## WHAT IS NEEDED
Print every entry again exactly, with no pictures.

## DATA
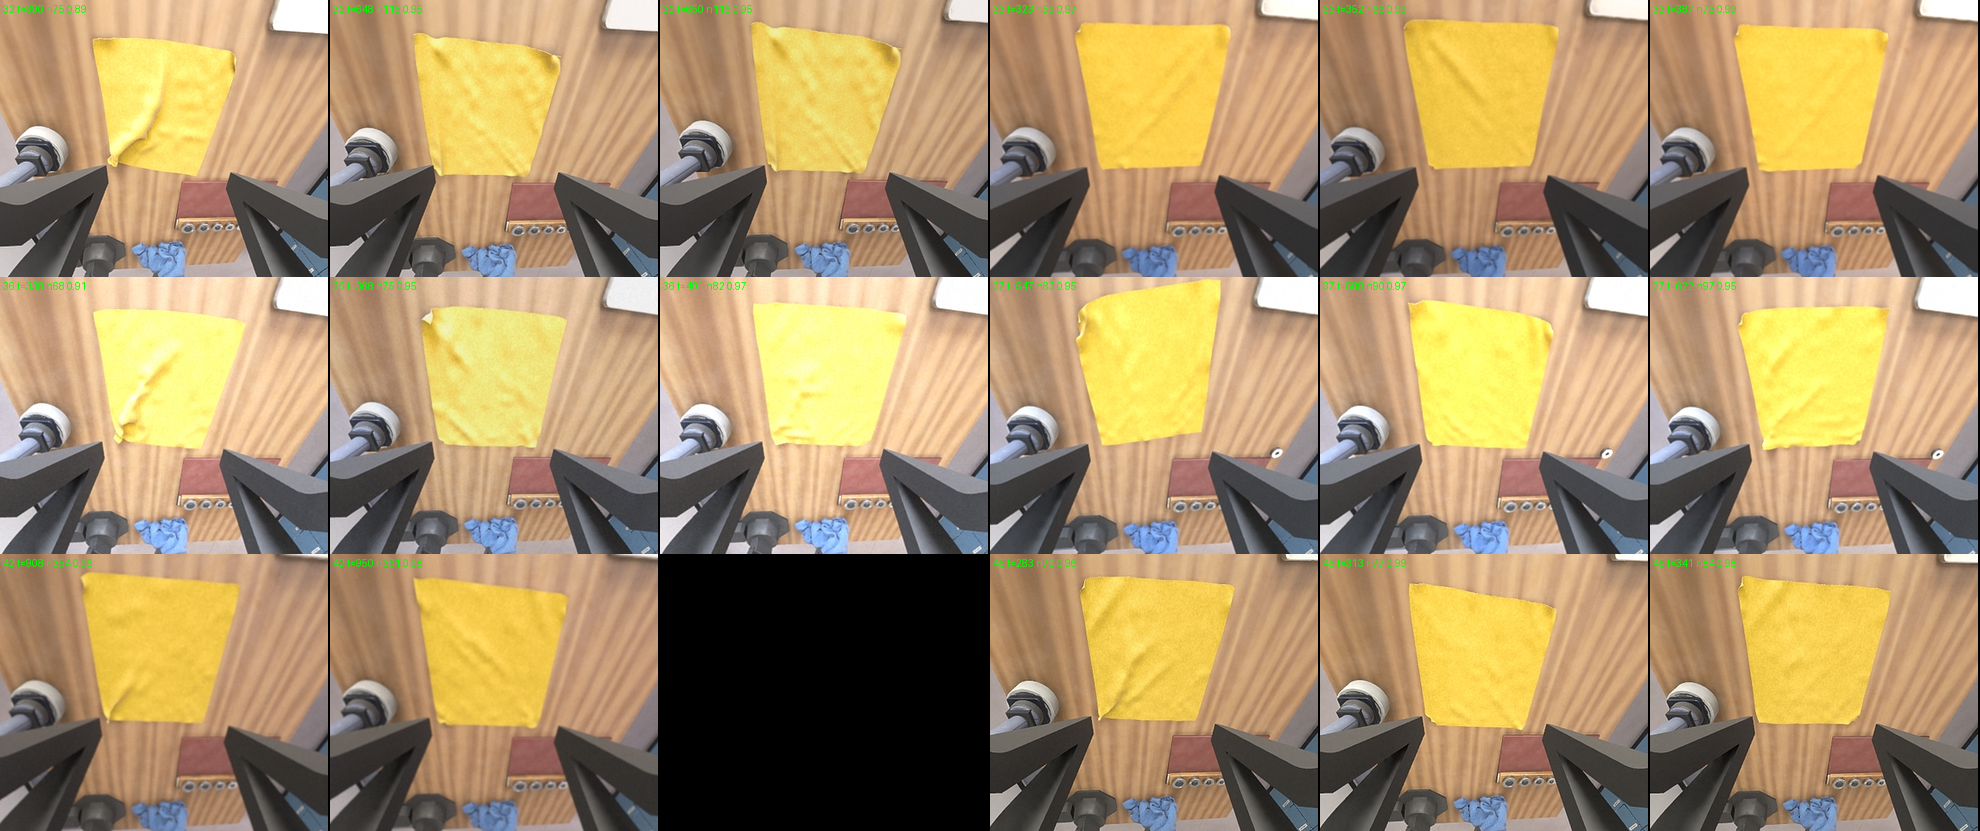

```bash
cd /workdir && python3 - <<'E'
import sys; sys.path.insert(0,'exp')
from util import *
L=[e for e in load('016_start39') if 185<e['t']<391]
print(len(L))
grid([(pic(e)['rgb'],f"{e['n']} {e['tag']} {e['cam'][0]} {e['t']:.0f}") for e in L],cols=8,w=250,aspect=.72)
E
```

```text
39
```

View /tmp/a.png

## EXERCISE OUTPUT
```bash
cd /workdir && python3 - <<'E'
import sys; sys.path.insert(0,'exp')
from util import *
L=[e for e in load('016_start39') if 185<e['t']<391]
print(len(L))
grid([(pic(e)['rgb'],f"{e['n']} {e['tag']} {e['cam'][0]} {e['t']:.0f}") for e in L],cols=8,w=250,aspect=.72)
E
```

```text
39
```

View /tmp/a.png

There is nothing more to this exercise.